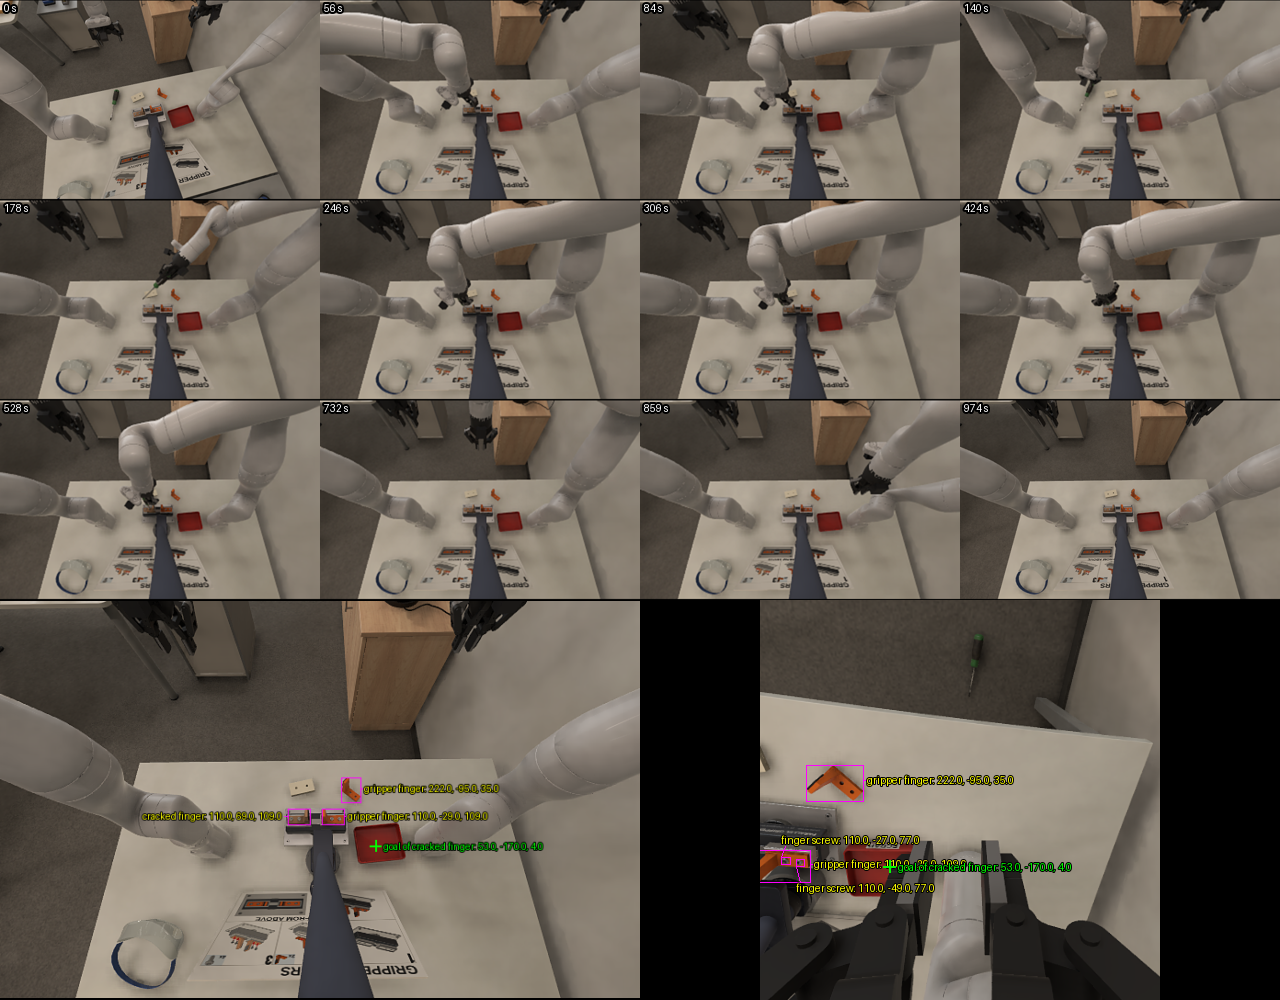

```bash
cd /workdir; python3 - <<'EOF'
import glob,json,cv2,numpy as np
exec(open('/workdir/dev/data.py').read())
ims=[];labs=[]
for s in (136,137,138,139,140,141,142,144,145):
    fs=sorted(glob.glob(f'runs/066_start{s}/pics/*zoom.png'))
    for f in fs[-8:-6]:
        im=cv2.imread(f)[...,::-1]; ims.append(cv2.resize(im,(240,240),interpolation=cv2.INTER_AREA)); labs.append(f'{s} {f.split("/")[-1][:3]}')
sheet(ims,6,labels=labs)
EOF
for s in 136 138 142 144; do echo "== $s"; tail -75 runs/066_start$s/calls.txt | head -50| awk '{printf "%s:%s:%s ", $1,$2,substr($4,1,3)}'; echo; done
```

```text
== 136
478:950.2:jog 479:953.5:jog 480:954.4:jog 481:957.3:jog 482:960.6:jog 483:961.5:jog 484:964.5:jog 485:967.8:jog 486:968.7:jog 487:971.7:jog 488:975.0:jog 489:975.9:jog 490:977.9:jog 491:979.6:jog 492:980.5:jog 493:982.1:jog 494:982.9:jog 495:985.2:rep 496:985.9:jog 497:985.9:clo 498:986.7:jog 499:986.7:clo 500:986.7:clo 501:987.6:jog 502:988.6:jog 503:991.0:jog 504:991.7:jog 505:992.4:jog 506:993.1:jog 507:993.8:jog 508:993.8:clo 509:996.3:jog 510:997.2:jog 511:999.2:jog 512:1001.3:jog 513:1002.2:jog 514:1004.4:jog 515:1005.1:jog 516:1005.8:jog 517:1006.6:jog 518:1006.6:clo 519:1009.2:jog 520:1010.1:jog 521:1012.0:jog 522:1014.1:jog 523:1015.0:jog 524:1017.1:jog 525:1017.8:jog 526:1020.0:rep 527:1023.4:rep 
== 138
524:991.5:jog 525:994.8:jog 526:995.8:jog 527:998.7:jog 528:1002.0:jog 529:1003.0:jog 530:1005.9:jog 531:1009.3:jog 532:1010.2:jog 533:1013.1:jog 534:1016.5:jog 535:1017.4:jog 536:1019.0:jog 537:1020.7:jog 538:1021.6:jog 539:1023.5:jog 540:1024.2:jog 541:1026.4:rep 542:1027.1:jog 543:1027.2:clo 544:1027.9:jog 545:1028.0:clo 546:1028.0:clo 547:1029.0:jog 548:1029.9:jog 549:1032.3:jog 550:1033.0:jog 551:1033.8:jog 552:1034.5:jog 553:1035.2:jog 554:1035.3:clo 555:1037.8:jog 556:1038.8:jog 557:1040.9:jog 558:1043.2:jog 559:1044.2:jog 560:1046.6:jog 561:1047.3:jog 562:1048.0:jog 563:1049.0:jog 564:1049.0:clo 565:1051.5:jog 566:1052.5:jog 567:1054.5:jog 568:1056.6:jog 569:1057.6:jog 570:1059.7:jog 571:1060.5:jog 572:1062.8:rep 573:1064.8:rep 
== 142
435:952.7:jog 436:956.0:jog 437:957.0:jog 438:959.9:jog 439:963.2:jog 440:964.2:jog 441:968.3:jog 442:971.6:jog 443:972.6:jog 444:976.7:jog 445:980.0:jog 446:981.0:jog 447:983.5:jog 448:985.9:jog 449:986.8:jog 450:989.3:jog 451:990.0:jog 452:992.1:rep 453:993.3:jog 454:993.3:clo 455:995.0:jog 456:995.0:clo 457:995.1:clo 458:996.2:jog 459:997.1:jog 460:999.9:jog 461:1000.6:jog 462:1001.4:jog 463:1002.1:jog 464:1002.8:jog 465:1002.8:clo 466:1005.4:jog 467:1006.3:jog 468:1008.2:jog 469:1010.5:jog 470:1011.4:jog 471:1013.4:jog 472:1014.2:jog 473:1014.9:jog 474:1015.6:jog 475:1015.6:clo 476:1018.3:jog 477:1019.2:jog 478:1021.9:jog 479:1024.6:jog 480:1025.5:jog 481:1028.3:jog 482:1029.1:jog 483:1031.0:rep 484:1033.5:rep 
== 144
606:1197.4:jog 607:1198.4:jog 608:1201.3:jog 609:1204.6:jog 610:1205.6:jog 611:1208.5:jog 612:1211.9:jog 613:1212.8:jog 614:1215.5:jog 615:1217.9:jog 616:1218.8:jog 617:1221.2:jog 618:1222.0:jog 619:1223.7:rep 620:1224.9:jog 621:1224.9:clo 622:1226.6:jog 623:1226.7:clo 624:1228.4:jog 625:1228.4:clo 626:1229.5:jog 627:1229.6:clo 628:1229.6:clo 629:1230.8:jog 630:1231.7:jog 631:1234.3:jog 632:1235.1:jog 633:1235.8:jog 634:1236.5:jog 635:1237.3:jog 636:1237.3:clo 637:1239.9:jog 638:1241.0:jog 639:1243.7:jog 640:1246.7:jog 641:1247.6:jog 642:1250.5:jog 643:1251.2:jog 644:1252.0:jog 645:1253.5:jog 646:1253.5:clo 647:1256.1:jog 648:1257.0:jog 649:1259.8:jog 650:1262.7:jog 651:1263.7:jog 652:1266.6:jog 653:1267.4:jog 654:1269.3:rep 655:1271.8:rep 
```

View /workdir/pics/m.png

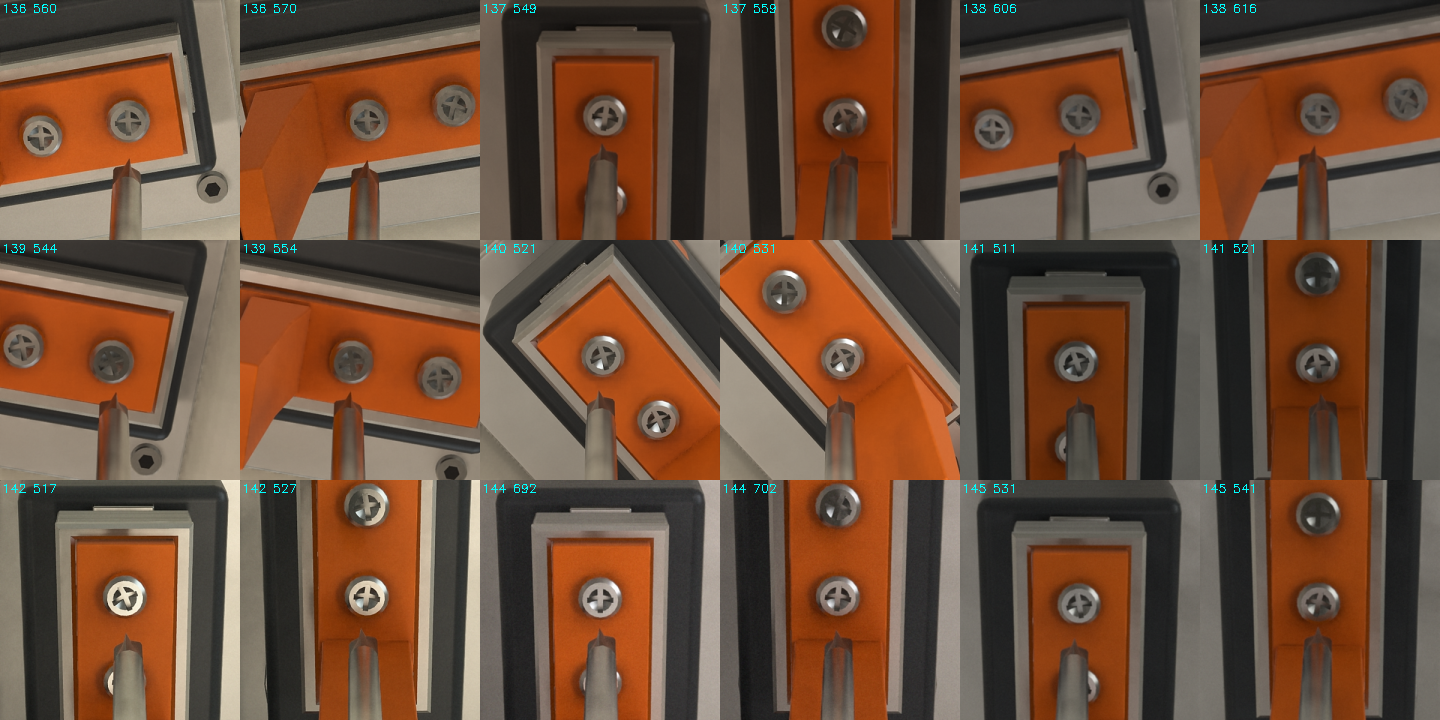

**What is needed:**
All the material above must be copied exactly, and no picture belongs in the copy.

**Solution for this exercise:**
```bash
cd /workdir; python3 - <<'EOF'
import glob,json,cv2,numpy as np
exec(open('/workdir/dev/data.py').read())
ims=[];labs=[]
for s in (136,137,138,139,140,141,142,144,145):
    fs=sorted(glob.glob(f'runs/066_start{s}/pics/*zoom.png'))
    for f in fs[-8:-6]:
        im=cv2.imread(f)[...,::-1]; ims.append(cv2.resize(im,(240,240),interpolation=cv2.INTER_AREA)); labs.append(f'{s} {f.split("/")[-1][:3]}')
sheet(ims,6,labels=labs)
EOF
for s in 136 138 142 144; do echo "== $s"; tail -75 runs/066_start$s/calls.txt | head -50| awk '{printf "%s:%s:%s ", $1,$2,substr($4,1,3)}'; echo; done
```

```text
== 136
478:950.2:jog 479:953.5:jog 480:954.4:jog 481:957.3:jog 482:960.6:jog 483:961.5:jog 484:964.5:jog 485:967.8:jog 486:968.7:jog 487:971.7:jog 488:975.0:jog 489:975.9:jog 490:977.9:jog 491:979.6:jog 492:980.5:jog 493:982.1:jog 494:982.9:jog 495:985.2:rep 496:985.9:jog 497:985.9:clo 498:986.7:jog 499:986.7:clo 500:986.7:clo 501:987.6:jog 502:988.6:jog 503:991.0:jog 504:991.7:jog 505:992.4:jog 506:993.1:jog 507:993.8:jog 508:993.8:clo 509:996.3:jog 510:997.2:jog 511:999.2:jog 512:1001.3:jog 513:1002.2:jog 514:1004.4:jog 515:1005.1:jog 516:1005.8:jog 517:1006.6:jog 518:1006.6:clo 519:1009.2:jog 520:1010.1:jog 521:1012.0:jog 522:1014.1:jog 523:1015.0:jog 524:1017.1:jog 525:1017.8:jog 526:1020.0:rep 527:1023.4:rep 
== 138
524:991.5:jog 525:994.8:jog 526:995.8:jog 527:998.7:jog 528:1002.0:jog 529:1003.0:jog 530:1005.9:jog 531:1009.3:jog 532:1010.2:jog 533:1013.1:jog 534:1016.5:jog 535:1017.4:jog 536:1019.0:jog 537:1020.7:jog 538:1021.6:jog 539:1023.5:jog 540:1024.2:jog 541:1026.4:rep 542:1027.1:jog 543:1027.2:clo 544:1027.9:jog 545:1028.0:clo 546:1028.0:clo 547:1029.0:jog 548:1029.9:jog 549:1032.3:jog 550:1033.0:jog 551:1033.8:jog 552:1034.5:jog 553:1035.2:jog 554:1035.3:clo 555:1037.8:jog 556:1038.8:jog 557:1040.9:jog 558:1043.2:jog 559:1044.2:jog 560:1046.6:jog 561:1047.3:jog 562:1048.0:jog 563:1049.0:jog 564:1049.0:clo 565:1051.5:jog 566:1052.5:jog 567:1054.5:jog 568:1056.6:jog 569:1057.6:jog 570:1059.7:jog 571:1060.5:jog 572:1062.8:rep 573:1064.8:rep 
== 142
435:952.7:jog 436:956.0:jog 437:957.0:jog 438:959.9:jog 439:963.2:jog 440:964.2:jog 441:968.3:jog 442:971.6:jog 443:972.6:jog 444:976.7:jog 445:980.0:jog 446:981.0:jog 447:983.5:jog 448:985.9:jog 449:986.8:jog 450:989.3:jog 451:990.0:jog 452:992.1:rep 453:993.3:jog 454:993.3:clo 455:995.0:jog 456:995.0:clo 457:995.1:clo 458:996.2:jog 459:997.1:jog 460:999.9:jog 461:1000.6:jog 462:1001.4:jog 463:1002.1:jog 464:1002.8:jog 465:1002.8:clo 466:1005.4:jog 467:1006.3:jog 468:1008.2:jog 469:1010.5:jog 470:1011.4:jog 471:1013.4:jog 472:1014.2:jog 473:1014.9:jog 474:1015.6:jog 475:1015.6:clo 476:1018.3:jog 477:1019.2:jog 478:1021.9:jog 479:1024.6:jog 480:1025.5:jog 481:1028.3:jog 482:1029.1:jog 483:1031.0:rep 484:1033.5:rep 
== 144
606:1197.4:jog 607:1198.4:jog 608:1201.3:jog 609:1204.6:jog 610:1205.6:jog 611:1208.5:jog 612:1211.9:jog 613:1212.8:jog 614:1215.5:jog 615:1217.9:jog 616:1218.8:jog 617:1221.2:jog 618:1222.0:jog 619:1223.7:rep 620:1224.9:jog 621:1224.9:clo 622:1226.6:jog 623:1226.7:clo 624:1228.4:jog 625:1228.4:clo 626:1229.5:jog 627:1229.6:clo 628:1229.6:clo 629:1230.8:jog 630:1231.7:jog 631:1234.3:jog 632:1235.1:jog 633:1235.8:jog 634:1236.5:jog 635:1237.3:jog 636:1237.3:clo 637:1239.9:jog 638:1241.0:jog 639:1243.7:jog 640:1246.7:jog 641:1247.6:jog 642:1250.5:jog 643:1251.2:jog 644:1252.0:jog 645:1253.5:jog 646:1253.5:clo 647:1256.1:jog 648:1257.0:jog 649:1259.8:jog 650:1262.7:jog 651:1263.7:jog 652:1266.6:jog 653:1267.4:jog 654:1269.3:rep 655:1271.8:rep 
```

View /workdir/pics/m.png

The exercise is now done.